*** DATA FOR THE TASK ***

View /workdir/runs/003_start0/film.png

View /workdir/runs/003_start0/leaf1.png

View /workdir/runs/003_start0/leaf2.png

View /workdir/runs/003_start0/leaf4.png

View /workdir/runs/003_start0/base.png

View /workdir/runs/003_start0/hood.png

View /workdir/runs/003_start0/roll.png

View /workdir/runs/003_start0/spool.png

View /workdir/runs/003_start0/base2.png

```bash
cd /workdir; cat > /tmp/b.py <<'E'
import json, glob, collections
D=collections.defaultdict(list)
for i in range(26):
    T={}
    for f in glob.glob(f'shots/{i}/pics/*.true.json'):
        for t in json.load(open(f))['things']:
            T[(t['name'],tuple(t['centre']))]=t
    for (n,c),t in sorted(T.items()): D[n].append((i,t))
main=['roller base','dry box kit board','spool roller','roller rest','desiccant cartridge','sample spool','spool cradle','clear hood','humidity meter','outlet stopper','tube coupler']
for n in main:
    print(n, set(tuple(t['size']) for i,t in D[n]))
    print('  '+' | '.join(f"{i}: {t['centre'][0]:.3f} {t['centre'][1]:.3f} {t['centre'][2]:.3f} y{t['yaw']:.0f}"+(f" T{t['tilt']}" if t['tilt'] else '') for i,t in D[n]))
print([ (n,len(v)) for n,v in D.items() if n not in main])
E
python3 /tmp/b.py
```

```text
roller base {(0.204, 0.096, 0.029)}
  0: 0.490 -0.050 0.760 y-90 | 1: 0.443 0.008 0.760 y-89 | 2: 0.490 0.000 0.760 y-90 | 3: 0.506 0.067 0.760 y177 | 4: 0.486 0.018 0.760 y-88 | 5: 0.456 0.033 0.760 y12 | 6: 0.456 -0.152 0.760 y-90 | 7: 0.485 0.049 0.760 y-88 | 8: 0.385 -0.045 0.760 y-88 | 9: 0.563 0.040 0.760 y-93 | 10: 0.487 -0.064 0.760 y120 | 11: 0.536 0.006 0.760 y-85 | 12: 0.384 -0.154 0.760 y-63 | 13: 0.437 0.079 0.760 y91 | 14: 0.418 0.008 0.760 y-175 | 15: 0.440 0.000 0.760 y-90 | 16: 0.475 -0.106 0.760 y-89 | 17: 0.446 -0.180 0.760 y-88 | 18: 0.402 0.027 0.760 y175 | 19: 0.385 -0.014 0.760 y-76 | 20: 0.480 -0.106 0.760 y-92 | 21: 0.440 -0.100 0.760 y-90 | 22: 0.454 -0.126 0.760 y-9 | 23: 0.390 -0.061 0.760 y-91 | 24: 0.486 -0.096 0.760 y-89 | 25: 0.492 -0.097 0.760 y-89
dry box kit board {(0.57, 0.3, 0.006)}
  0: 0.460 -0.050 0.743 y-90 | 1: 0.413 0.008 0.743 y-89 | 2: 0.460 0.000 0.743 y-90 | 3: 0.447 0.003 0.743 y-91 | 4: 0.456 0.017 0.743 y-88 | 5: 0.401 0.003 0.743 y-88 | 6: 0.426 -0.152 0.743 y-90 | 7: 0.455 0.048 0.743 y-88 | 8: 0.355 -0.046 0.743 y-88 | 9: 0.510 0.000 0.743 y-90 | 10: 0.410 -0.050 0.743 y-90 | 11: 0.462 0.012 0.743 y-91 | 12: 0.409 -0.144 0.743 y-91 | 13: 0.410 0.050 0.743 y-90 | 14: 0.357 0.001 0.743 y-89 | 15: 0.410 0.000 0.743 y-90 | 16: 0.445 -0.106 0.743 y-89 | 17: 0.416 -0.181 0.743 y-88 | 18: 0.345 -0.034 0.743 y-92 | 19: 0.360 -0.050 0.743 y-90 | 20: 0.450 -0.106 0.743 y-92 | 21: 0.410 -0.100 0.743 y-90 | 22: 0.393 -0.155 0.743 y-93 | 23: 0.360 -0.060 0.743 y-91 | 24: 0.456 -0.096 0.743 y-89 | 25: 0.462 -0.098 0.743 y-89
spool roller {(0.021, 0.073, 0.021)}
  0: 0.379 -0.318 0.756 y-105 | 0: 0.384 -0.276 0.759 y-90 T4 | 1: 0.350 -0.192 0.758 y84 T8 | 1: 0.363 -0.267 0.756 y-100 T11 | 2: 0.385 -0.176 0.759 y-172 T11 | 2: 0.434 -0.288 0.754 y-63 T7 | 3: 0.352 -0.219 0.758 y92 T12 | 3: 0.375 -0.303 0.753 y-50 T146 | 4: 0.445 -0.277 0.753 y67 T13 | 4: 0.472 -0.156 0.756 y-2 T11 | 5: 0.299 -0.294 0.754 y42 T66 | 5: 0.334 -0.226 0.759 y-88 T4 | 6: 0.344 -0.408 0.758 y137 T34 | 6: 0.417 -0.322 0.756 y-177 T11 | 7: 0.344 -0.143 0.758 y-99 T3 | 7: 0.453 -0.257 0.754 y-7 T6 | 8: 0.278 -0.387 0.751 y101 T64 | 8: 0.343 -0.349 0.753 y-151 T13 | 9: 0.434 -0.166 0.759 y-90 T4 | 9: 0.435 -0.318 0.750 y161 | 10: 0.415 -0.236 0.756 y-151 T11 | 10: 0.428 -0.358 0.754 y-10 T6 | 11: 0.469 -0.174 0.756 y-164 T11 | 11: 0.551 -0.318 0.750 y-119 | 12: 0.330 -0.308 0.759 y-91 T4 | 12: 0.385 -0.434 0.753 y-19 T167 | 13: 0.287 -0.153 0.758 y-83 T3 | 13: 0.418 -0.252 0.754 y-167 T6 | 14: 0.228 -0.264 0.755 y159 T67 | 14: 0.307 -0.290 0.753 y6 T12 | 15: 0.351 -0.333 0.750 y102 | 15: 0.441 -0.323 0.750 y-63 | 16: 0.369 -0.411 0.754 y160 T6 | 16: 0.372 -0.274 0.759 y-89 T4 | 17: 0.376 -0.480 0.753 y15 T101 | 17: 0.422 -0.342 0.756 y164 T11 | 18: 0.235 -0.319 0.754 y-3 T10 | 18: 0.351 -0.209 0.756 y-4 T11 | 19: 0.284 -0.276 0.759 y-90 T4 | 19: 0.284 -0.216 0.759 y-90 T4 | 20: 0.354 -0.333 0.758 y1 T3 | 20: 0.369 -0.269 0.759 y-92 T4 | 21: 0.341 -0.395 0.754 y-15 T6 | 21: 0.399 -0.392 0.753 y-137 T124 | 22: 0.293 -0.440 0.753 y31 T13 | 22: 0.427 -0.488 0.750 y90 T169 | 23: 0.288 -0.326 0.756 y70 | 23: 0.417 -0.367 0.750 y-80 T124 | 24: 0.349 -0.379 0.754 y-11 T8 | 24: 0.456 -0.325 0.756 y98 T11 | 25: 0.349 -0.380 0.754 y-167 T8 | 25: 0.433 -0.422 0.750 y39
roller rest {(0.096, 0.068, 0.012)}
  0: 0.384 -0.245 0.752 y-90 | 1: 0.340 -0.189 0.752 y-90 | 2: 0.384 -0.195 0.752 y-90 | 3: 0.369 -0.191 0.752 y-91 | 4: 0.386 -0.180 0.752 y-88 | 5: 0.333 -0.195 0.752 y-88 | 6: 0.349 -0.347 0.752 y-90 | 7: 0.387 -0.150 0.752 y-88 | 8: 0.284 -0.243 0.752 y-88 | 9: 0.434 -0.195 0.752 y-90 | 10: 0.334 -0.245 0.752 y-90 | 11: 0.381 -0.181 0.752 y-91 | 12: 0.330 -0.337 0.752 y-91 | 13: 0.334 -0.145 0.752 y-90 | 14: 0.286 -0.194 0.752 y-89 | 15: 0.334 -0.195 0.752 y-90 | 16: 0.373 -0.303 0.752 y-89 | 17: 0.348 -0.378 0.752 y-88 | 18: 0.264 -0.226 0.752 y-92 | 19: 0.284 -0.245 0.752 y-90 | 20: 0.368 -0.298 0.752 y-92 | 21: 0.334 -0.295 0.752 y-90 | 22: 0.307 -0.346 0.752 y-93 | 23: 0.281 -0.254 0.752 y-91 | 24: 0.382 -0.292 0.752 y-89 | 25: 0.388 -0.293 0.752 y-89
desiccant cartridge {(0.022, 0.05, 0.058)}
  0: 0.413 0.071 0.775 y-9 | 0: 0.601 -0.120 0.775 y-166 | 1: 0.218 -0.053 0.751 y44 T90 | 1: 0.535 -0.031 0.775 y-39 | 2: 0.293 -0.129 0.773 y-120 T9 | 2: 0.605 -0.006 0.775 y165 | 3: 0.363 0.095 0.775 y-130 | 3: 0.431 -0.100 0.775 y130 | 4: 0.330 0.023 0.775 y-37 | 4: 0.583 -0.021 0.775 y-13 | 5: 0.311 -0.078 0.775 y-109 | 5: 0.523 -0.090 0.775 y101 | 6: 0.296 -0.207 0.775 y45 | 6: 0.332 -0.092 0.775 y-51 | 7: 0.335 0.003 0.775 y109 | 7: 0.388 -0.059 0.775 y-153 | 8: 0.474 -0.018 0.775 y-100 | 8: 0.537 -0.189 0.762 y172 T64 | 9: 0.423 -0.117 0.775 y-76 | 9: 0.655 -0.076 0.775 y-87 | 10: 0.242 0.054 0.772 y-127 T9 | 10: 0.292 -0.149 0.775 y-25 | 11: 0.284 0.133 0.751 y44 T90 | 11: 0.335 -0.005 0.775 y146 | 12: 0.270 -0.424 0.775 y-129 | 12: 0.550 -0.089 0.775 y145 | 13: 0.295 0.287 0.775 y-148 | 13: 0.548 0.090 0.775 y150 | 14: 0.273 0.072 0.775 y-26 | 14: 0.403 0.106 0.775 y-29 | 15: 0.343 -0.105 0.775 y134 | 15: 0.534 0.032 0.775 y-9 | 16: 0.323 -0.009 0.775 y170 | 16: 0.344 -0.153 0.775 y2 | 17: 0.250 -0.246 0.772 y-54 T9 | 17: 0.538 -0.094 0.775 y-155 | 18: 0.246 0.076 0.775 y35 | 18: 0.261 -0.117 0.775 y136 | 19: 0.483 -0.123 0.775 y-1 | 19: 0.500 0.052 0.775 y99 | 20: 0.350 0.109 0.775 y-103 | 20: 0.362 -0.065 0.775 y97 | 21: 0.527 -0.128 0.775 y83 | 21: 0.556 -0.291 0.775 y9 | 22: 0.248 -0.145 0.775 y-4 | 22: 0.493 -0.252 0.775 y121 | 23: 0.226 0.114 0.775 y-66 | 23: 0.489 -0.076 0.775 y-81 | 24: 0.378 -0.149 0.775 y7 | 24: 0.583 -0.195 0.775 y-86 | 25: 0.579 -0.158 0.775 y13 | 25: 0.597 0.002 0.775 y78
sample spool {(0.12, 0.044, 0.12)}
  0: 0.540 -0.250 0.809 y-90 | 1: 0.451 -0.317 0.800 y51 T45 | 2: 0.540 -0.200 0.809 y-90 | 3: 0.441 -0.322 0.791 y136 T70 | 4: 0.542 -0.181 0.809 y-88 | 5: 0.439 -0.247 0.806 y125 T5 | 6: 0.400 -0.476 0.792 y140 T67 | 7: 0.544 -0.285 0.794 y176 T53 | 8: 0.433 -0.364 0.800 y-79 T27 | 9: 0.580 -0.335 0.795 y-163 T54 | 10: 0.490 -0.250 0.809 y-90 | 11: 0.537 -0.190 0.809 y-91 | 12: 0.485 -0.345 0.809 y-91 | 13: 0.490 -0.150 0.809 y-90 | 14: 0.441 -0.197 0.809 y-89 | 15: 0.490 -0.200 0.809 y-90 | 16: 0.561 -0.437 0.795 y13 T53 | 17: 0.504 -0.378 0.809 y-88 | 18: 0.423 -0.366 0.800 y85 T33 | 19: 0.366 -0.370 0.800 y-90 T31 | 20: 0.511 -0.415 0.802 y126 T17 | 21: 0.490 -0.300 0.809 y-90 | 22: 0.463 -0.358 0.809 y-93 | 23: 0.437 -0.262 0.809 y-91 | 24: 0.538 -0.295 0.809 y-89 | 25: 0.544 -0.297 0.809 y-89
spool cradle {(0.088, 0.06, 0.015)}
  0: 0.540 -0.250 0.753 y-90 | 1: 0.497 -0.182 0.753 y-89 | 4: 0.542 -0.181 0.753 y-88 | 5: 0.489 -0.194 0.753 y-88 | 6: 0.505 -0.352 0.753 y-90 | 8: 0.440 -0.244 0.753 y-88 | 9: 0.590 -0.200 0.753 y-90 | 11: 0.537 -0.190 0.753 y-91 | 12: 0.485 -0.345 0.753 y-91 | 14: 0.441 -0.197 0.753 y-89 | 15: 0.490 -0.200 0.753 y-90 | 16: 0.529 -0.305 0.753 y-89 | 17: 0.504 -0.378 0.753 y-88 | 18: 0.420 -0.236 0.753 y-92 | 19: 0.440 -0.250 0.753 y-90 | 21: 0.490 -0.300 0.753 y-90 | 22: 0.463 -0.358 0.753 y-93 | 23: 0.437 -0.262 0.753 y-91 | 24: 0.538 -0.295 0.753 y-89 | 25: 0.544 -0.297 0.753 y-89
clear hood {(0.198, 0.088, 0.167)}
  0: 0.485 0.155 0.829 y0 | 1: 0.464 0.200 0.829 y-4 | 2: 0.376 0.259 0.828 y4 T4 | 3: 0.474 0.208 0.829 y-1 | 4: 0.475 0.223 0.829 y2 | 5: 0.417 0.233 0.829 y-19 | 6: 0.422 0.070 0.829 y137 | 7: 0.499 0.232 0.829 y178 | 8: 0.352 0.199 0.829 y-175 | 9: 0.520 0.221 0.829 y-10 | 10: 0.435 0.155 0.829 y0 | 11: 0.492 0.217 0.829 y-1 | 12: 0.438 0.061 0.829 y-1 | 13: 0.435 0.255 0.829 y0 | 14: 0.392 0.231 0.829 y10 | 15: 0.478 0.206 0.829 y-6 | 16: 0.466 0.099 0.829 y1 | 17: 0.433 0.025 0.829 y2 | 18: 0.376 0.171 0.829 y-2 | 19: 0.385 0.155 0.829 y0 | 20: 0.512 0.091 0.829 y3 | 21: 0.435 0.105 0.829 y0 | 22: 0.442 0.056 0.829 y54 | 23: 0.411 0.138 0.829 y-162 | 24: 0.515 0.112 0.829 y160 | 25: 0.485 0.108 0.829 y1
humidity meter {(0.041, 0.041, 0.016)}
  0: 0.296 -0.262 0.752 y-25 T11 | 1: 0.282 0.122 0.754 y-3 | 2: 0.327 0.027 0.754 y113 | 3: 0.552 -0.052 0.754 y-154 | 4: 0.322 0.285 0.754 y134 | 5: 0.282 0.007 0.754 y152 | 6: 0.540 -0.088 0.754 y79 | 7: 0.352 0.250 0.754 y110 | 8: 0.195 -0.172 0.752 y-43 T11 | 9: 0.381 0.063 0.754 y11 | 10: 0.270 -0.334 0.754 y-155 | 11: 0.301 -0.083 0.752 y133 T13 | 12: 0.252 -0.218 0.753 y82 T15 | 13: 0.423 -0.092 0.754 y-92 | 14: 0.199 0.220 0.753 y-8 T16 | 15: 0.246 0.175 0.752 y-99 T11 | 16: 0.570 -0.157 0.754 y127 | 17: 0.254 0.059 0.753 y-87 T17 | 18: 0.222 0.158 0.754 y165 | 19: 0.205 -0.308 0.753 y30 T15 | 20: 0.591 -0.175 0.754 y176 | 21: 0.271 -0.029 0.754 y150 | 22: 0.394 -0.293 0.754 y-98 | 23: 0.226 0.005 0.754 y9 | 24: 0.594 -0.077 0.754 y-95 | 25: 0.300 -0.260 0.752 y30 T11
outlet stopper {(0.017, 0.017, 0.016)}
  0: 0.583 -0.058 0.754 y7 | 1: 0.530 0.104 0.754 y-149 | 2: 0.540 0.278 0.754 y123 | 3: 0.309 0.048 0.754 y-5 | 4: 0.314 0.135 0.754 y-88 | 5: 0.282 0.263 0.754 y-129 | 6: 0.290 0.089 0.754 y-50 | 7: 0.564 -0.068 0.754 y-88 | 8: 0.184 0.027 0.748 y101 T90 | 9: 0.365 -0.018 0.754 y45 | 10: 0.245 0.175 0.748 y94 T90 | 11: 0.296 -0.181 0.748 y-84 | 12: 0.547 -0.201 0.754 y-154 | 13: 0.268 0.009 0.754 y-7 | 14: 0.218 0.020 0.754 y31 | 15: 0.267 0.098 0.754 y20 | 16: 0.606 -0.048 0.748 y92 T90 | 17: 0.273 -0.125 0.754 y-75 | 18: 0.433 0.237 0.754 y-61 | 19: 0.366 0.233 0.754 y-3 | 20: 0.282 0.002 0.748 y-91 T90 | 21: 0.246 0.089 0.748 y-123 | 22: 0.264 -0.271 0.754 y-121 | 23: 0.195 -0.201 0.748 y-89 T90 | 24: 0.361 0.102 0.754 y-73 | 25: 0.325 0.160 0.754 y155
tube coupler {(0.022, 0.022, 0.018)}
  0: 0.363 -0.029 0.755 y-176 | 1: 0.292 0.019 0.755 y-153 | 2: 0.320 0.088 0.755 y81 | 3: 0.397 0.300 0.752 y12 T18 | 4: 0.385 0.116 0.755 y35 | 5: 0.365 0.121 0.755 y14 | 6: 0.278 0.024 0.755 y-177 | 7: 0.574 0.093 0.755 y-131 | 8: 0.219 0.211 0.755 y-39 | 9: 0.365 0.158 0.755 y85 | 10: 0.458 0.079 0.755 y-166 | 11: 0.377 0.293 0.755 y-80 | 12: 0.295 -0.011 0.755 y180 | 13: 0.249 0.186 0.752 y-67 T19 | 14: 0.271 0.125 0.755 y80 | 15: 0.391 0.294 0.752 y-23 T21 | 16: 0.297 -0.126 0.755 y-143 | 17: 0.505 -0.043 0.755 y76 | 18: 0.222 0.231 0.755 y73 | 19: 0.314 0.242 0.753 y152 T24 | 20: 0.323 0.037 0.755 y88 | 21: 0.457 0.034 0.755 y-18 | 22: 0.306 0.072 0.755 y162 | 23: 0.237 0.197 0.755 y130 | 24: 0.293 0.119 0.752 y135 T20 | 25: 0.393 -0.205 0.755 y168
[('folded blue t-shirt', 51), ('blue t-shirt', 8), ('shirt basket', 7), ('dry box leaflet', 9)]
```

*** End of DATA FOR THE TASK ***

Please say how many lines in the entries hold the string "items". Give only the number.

2